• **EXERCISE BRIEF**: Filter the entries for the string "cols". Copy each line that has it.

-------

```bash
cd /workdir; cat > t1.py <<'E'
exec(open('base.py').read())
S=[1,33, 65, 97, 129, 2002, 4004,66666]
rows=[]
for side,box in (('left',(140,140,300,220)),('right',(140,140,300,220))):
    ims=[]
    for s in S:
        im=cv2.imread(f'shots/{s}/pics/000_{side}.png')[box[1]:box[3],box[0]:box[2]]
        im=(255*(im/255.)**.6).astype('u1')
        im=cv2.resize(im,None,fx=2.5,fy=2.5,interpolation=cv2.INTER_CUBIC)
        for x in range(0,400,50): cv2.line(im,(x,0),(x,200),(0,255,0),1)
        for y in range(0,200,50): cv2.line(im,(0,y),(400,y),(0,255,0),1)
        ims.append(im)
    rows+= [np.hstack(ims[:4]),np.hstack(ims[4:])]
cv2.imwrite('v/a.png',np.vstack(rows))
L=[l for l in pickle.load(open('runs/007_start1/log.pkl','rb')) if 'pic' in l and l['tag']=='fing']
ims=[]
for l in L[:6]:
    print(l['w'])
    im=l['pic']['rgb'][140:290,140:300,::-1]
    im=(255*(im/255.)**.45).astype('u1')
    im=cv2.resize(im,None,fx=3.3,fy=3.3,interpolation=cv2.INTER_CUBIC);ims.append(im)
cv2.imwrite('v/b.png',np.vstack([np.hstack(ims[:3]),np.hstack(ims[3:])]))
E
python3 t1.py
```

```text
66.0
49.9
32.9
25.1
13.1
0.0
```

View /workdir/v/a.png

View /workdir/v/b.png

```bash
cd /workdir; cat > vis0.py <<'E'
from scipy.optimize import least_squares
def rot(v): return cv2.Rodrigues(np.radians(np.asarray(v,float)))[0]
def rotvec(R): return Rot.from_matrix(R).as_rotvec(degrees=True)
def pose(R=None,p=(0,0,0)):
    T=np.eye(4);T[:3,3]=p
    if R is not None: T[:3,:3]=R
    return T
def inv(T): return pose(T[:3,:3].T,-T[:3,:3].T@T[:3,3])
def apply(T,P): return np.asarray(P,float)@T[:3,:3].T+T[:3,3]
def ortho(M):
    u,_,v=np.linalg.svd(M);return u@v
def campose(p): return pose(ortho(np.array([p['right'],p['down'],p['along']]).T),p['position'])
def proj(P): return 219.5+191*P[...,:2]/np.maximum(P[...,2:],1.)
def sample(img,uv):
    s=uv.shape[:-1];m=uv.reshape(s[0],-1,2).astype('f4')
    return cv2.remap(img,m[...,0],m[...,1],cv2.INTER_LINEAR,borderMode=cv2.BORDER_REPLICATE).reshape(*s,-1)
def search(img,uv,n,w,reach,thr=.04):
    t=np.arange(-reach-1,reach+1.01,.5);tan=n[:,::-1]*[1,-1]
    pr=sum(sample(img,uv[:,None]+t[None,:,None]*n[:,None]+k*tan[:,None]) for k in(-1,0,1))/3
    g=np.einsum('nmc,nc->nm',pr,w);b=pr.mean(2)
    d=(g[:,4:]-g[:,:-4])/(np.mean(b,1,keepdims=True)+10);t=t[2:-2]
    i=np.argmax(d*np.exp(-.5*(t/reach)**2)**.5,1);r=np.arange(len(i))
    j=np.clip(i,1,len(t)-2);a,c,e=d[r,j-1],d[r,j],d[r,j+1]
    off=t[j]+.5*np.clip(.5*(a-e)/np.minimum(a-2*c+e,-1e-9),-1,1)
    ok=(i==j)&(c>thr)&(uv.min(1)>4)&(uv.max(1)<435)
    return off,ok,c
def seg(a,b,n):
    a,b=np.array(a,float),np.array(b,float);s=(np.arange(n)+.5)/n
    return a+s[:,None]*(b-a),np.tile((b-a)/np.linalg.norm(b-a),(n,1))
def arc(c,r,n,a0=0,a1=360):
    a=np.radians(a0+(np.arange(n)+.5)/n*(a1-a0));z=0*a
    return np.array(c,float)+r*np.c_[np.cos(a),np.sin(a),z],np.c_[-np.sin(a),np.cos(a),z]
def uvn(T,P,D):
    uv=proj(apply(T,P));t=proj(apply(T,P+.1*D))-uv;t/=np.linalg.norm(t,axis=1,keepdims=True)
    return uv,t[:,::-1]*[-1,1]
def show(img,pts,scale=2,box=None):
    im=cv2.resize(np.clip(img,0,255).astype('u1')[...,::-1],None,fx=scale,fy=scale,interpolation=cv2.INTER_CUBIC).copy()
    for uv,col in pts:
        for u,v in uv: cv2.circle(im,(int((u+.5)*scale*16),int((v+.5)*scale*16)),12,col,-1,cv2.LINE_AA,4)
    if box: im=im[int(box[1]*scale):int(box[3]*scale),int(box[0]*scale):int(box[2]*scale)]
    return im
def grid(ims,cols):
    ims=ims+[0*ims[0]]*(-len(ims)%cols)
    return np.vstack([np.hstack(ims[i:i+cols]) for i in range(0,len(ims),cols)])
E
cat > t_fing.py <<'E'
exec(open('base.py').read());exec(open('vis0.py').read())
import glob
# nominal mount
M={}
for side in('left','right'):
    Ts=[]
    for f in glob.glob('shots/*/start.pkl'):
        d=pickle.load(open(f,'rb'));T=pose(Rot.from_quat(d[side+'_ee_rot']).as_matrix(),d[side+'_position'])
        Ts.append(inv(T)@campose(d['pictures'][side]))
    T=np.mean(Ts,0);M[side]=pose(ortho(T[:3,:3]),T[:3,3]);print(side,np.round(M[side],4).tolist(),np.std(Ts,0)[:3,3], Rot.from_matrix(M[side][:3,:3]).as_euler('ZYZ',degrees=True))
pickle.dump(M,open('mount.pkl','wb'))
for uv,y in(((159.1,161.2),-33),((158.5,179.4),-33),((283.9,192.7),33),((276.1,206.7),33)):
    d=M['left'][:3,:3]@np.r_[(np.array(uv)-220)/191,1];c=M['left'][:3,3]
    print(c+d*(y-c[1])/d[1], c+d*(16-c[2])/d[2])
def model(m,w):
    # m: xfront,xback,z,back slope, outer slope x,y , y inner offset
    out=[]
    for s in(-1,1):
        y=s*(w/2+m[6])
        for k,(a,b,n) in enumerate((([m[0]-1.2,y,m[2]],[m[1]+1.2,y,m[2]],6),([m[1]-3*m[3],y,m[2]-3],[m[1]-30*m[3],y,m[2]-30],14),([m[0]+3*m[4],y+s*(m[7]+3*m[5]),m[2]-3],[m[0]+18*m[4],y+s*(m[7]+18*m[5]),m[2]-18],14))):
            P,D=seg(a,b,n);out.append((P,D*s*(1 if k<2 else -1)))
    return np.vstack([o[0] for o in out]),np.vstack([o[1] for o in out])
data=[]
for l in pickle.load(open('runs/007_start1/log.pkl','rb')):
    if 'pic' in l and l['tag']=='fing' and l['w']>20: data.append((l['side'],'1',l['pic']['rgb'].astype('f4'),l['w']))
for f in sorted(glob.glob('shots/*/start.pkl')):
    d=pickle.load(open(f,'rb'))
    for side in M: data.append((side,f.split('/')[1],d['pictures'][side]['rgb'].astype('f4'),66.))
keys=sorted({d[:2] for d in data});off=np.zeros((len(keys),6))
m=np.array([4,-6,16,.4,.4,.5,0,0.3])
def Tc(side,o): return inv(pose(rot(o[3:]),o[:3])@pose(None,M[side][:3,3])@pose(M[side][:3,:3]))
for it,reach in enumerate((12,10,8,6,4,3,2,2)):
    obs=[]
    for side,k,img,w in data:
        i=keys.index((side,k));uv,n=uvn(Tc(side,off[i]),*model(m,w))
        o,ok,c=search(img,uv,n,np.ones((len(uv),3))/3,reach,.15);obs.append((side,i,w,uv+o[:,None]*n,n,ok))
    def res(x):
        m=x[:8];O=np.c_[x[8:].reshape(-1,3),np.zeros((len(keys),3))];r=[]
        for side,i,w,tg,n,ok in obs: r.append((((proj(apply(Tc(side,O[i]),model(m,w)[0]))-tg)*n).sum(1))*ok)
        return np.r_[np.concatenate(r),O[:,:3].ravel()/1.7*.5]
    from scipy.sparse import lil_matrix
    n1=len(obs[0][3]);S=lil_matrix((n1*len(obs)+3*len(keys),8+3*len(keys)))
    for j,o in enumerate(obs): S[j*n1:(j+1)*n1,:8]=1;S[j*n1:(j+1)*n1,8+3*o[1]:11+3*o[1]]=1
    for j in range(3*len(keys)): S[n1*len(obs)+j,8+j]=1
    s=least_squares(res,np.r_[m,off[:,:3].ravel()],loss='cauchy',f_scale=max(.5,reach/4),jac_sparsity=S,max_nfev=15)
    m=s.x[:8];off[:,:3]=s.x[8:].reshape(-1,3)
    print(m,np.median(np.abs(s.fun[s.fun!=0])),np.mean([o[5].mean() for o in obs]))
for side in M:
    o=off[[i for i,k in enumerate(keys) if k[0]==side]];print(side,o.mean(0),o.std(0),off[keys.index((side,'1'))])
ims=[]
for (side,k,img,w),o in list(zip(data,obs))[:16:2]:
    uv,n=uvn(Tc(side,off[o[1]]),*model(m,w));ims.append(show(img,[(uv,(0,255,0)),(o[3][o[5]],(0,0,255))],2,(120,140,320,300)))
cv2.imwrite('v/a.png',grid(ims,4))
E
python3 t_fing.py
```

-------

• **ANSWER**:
def grid(ims,cols):
    ims=ims+[0*ims[0]]*(-len(ims)%cols)
    return np.vstack([np.hstack(ims[i:i+cols]) for i in range(0,len(ims),cols)])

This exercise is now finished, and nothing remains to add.